Ouch; that’s a grim picture. Lastodon has zero sympathy for commercial real estate:
Good. Feel the “hand of the free market” at last throttling the antiquated obese market that is business property.
As automation and communication improves, so should corporate policy restructure and reform into the most efficient system. Dragging people across the country every day and filling the air with burnt dinosaur just because the old people in power can’t figure out how to adapt is pathetic. New management styles are needed that incentivise … results over … presence.
Why not convert unused office space into homes? devslash0 has reasons:
Commercial buildings … never make great homes. Despite conversions, they are left with large windows, high-ceilings and poor insulation which makes them ridiculously expensive to run. They also suffer from noise issues … because partition walls are usually really thin. … It’s also very difficult to make such conversions meet [fire] safety standards.
2. DoD Cloud Awarded to AWS, Google, Microsoft and Oracle
The Joint Warfighter Cloud Capability (JWCC) contract has been split four ways. The Pentagon has $9 billion to share among the big three—and Oracle, for some reason.

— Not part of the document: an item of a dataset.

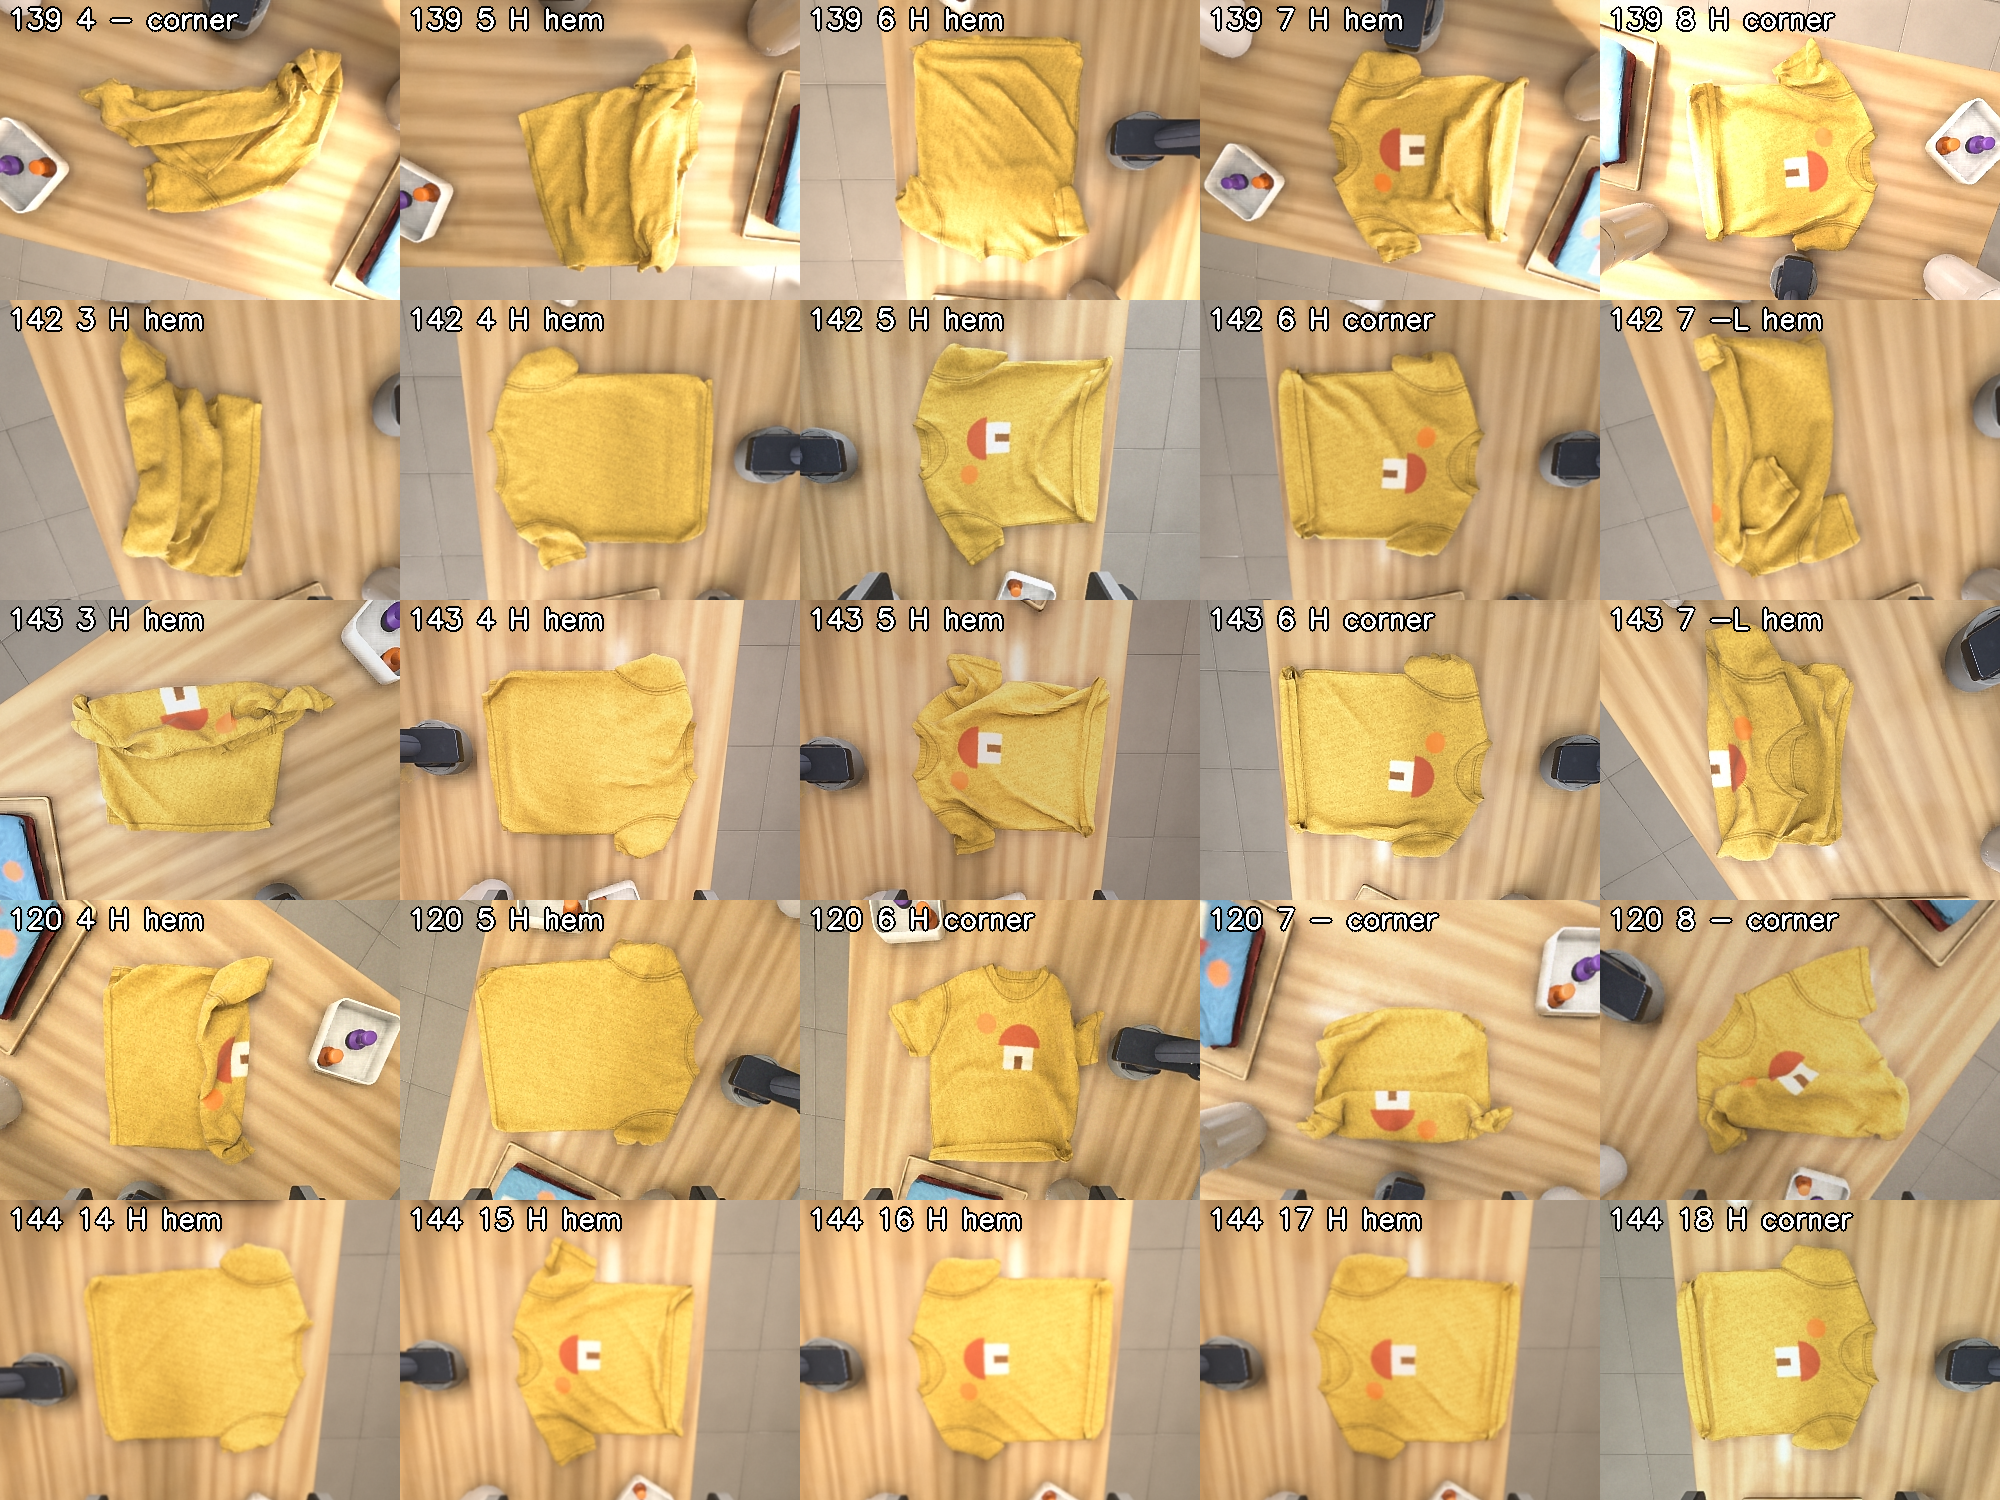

Analysis: Return of the JEDI
From the sublime to the ridiculous: The previous JEDI contract was criticized for having a single source. It’s hard to see how having four vendors could make things better.
Tara Copp and Matt O’Brien: Pentagon splits $9 billion cloud contract
“Improve the Pentagon’s bargaining position”
Google, Oracle, Microsoft and Amazon will share in the Pentagon’s $9 billion contract to build its cloud computing network. [JWCC] is envisioned to provide access to unclassified, secret and top-secret data to military personnel all over the globe … with a total estimated completion date of June 2028.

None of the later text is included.